Marina Abramovic reventó el MOMA neoyorkino en 2010 con la retrospectiva de su obra. La artista serbia sedujo a miles de visitantes con una puesta en escena que provocaba cualquier cosa menos indiferencia. Desde entonces arrastra un halo de estrella mediática, y el arte de la performance no para de crecer por todo el mundo. La actriz Milla Jovovich se encerró durante cinco horas en un cubo de cristal en la pasada Bienal de Venecia para retratar a la mujer consumista de Internet y las nuevas tecnologías. Y en el Festival de Avignon, Sophie Call profanó su propia intimidad para poner a los espectadores en relación con su realidad inmediata.

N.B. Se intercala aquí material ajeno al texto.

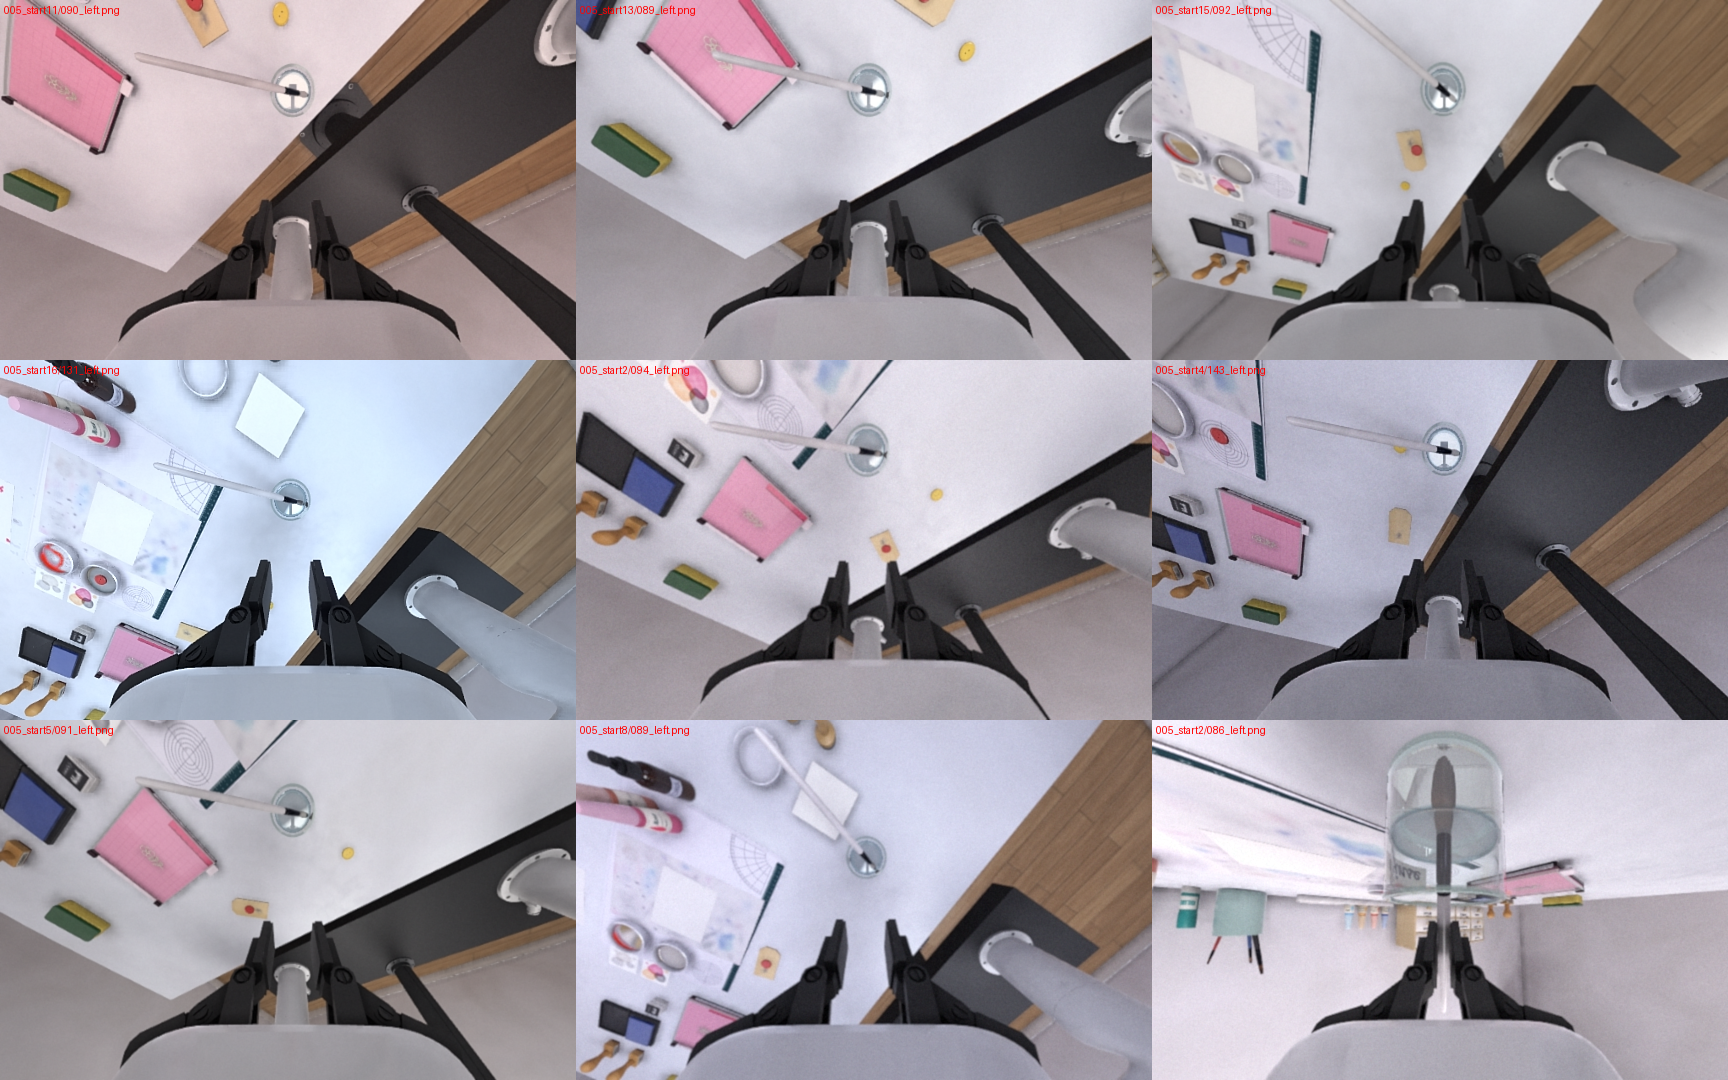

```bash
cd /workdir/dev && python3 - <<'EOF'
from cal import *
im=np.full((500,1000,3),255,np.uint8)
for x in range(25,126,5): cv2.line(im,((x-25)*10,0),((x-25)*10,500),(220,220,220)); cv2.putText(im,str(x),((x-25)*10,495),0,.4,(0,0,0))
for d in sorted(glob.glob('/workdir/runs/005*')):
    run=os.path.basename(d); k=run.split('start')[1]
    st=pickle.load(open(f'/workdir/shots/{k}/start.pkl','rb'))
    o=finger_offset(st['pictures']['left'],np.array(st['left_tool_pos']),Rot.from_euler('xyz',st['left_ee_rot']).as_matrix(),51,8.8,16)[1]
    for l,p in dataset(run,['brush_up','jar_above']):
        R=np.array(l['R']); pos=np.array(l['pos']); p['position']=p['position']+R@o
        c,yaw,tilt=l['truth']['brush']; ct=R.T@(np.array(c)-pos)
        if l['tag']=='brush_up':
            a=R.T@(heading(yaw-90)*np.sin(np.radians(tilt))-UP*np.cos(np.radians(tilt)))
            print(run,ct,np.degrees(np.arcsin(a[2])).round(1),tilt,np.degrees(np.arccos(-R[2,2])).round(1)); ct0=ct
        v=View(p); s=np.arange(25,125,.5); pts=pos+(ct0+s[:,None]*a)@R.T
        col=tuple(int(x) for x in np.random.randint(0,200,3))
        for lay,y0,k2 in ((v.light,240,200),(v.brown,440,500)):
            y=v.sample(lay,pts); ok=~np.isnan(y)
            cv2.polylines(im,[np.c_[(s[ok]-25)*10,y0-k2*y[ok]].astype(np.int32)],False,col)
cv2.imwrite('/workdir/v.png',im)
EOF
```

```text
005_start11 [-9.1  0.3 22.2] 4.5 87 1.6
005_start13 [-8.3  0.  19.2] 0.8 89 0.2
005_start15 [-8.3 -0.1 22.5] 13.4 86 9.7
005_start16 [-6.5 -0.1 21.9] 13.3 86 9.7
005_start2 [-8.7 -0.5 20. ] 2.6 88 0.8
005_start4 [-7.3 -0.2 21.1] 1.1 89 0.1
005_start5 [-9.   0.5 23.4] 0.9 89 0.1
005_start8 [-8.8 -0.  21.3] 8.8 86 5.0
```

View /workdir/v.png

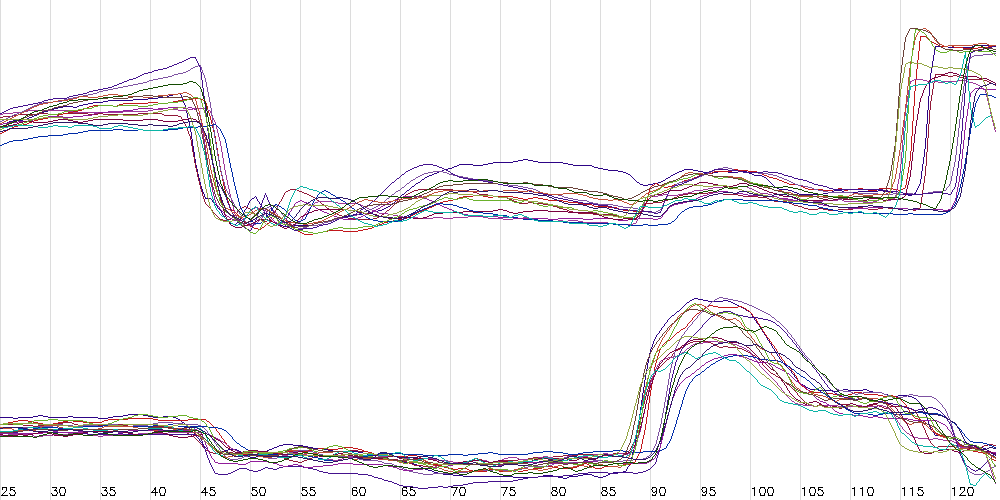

La artista mostraba fotos de su madre recientemente muerta, un vídeo de sus últimos minutos de vida, las cajas de morfina que recibía, la foto de sus restos cubiertos de objetos antes del cierre del ataúd, etc. Pero el elemento performático por excelencia estaba en el discurso autobiográfico de Calle, que se presentaba a sí misma destapando su privacidad. Cuando en la década de los setenta nació esta disciplina, a su extravagancia se unía el interrogante de la opinión pública sobre la salud mental de sus protagonistas. Cuarenta años después, la Tate Modern de Londres dedica un espacio permanente en exclusiva a este tipo de representaciones, y el Palais de Tokyo en París acoge una y otra vez experiencias artísticas consideradas marginales hasta hace bien poco. Los expertos nos explican que el motivo de este auge imparable se encuentra en un público sediento de emociones fuertes, y que desean vivir una experiencia directa, no intervenida.
Al mismo tiempo, las descargas ilegales de música en la red han echado a la carretera a músicos inmortales que llevaban años tocándose la barriga, y otros órganos, en sus lujosas mansiones, o en áticos de quinientos metros cuadrados. Y ahí están esos vejestorios llenando estadios con cien mil personas, o el Royal Albert Hall durante treinta días consecutivos. Si una sola cosa se puede agradecer a los piratas y carteristas de la propiedad intelectual ajena, es haber empujado de nuevo a los escenarios a mitos recluidos voluntariamente en deuvedés y recopilatorios nostálgicos.
Y luego está el deporte de masas, o las carreras populares organizadas en cualquier pueblo donde cristo perdió la zapatilla, abarrotadas de gente en pantalón corto principalmente por socializar de una manera saludable. Y los gimnasios en los que, los que pueden, permanecen tres horas una tarde para hacer una clase de spinning o pilates de cuarenta y cinco minutos.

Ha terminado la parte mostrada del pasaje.